Nadal also denies any interest in selling MDC to one of those larger concerns, saying he is in this business for the long haul. Given the fact that he doesn’t own 100 percent of MDC’s affiliate companies, such a move might prove difficult anyway. “MDC’s partners would have to agree to sell, and I don’t think that would be easy,” says Jason Helfstein, an analyst with CIBC World Markets in New York. “But I don’t think MDC will sell in the short term. [Nadal] seems too excited about what he’s doing, and he continues to sell off [printing] assets so he can invest in more marketing-services partners.”

That enthusiasm is clearly on display these days. As he introduces himself around the industry, Nadal is, by all accounts, inquisitive and engaging. “He was more interested in hearing what I had to say than what he had to say. This is a guy who wants to learn,” says Deutsch CEO Donny Deutsch, who met Nadal in New York recently. “He is very likeable, very bright, dynamic. His business model obviously is TBD, [but] I would bet on him.”

Observers like Sprott’s McFadden say Nadal has learned from his ups and downs and is more prudent in his acquisition approach this time around. “When he spun out Maxxcom, he acquired a lot of businesses using debt,” McFadden says. “Then the economy went into recession, and it wasn’t a good time to have a lot of debt. The difference now is that he’s using cash, not so much debt.”

Nadal still has his work cut out for him, though. The company just reported third-quarter profit of $1.5 million, or 7 cents a share, when investors were expecting 10 cents a share. “He needs to get some traction to show this model can make money,” says Bob Leshchyshen, an analyst at Northern Securities.

MDC’s results have been impacted by its corporate divestitures and restructuring. However, in MDC’s marketing-communications segment, revenue in 2003 rose 13 percent to $194 million, with operating income up 32 percent to $29 million.
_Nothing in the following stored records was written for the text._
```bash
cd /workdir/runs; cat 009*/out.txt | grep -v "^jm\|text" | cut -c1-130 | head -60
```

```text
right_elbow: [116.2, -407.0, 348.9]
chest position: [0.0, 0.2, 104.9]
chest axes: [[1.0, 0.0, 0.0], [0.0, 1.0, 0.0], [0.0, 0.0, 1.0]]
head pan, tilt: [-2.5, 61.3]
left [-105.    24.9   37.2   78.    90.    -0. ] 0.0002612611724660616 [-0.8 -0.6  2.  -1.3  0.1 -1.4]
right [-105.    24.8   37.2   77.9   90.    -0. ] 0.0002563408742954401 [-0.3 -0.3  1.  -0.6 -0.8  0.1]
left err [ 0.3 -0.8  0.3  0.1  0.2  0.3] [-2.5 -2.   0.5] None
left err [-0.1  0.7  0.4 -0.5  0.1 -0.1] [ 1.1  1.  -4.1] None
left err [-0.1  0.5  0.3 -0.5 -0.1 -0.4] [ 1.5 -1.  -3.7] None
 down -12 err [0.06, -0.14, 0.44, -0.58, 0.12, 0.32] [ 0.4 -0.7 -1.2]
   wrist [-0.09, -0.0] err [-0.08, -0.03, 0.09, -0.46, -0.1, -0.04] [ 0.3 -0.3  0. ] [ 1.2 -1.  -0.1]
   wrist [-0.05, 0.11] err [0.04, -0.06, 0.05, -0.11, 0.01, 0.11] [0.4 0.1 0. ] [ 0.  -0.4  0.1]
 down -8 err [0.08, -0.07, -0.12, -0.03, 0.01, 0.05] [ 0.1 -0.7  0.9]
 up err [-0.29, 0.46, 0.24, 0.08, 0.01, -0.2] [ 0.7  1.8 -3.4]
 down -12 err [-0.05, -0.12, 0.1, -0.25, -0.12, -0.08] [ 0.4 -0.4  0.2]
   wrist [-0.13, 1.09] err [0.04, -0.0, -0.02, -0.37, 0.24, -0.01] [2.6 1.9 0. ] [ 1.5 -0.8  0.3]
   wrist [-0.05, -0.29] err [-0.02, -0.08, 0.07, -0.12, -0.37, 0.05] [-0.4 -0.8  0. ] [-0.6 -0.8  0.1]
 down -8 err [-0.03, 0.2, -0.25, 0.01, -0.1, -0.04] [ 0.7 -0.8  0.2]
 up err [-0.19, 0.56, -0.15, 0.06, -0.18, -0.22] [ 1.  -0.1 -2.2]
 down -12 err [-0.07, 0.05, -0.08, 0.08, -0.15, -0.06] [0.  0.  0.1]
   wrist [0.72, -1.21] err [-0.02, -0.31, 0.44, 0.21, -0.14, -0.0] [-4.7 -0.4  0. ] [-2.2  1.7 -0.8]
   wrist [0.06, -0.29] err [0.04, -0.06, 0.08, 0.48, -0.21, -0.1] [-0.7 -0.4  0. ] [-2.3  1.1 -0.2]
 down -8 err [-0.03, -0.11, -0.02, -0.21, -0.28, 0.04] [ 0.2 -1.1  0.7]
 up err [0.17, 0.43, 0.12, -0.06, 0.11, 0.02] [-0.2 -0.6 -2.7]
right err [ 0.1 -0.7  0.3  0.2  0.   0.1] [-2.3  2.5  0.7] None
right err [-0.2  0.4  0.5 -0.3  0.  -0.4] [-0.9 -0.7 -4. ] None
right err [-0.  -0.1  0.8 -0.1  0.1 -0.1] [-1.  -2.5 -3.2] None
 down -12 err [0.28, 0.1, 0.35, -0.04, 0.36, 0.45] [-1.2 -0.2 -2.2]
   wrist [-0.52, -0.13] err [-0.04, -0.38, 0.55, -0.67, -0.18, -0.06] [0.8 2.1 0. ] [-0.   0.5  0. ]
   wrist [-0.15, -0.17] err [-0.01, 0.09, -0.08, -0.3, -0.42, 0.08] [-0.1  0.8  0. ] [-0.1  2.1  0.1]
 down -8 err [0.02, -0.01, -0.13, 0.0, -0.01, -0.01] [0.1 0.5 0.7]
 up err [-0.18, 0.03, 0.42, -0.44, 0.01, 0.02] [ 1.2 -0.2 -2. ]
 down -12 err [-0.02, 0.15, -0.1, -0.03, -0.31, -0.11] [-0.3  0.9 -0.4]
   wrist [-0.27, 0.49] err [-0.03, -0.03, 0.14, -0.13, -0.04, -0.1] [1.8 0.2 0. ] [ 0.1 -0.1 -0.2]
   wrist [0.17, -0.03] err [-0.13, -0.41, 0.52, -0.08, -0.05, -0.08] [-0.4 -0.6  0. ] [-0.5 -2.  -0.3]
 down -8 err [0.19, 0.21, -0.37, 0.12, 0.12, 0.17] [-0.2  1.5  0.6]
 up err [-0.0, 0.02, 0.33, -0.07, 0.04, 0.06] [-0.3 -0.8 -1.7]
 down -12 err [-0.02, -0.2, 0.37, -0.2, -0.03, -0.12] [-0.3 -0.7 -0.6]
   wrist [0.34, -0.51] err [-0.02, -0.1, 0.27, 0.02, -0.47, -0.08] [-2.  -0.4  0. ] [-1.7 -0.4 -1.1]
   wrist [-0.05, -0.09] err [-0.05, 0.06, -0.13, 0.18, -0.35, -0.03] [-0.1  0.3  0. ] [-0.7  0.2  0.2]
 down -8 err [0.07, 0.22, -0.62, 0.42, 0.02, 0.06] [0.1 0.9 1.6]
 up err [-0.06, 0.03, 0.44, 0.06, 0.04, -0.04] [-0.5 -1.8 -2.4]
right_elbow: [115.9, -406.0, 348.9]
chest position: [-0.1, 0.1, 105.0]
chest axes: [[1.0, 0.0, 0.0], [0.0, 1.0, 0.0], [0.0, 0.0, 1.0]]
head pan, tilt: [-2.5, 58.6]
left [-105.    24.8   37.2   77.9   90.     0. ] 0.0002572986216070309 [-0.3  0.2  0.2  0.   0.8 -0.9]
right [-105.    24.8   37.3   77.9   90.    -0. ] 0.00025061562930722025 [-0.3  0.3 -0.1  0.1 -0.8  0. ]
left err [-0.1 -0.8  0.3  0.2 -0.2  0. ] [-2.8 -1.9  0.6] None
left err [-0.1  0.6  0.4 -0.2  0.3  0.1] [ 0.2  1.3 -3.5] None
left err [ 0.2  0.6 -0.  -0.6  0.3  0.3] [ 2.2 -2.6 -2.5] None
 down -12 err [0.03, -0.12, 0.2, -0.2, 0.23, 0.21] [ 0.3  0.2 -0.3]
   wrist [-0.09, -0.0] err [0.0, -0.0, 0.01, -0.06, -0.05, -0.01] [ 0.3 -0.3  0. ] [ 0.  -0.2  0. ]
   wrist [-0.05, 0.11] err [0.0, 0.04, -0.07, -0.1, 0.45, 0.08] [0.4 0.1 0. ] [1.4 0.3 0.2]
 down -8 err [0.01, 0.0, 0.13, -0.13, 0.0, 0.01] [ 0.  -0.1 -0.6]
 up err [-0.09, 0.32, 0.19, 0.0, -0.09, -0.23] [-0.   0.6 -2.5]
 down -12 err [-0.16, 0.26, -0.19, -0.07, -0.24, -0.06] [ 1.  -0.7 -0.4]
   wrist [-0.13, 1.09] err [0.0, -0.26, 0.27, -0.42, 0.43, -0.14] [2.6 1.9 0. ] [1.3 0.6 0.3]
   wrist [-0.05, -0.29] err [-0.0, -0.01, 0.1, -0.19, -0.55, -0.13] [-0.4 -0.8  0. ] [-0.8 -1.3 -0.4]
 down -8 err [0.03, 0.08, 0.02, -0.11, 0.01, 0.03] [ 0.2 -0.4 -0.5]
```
MDC made no acquisitions that year. “We don’t get enough credit for our organic growth,” Nadal grumbles.

It’s that growth, coupled with MDC’s continued emphasis on acquisitions, that Nadal hopes will land him in the big leagues. Whether he can do it remains to be seen, but this year has nonetheless marked another kind of milestone.

“If you’re not going to be the biggest holding company, you’ve got to be different, better,” says KB+P’s Bond. “We were important to MDC. Before, when it was just Crispin Porter, [MDC’s success in attracting talent] was like an accident. Now, with us, it’s a pattern. He’s buying people everyone wants to buy but who don’t want to sell. Miles’ strategy is becoming apparent.”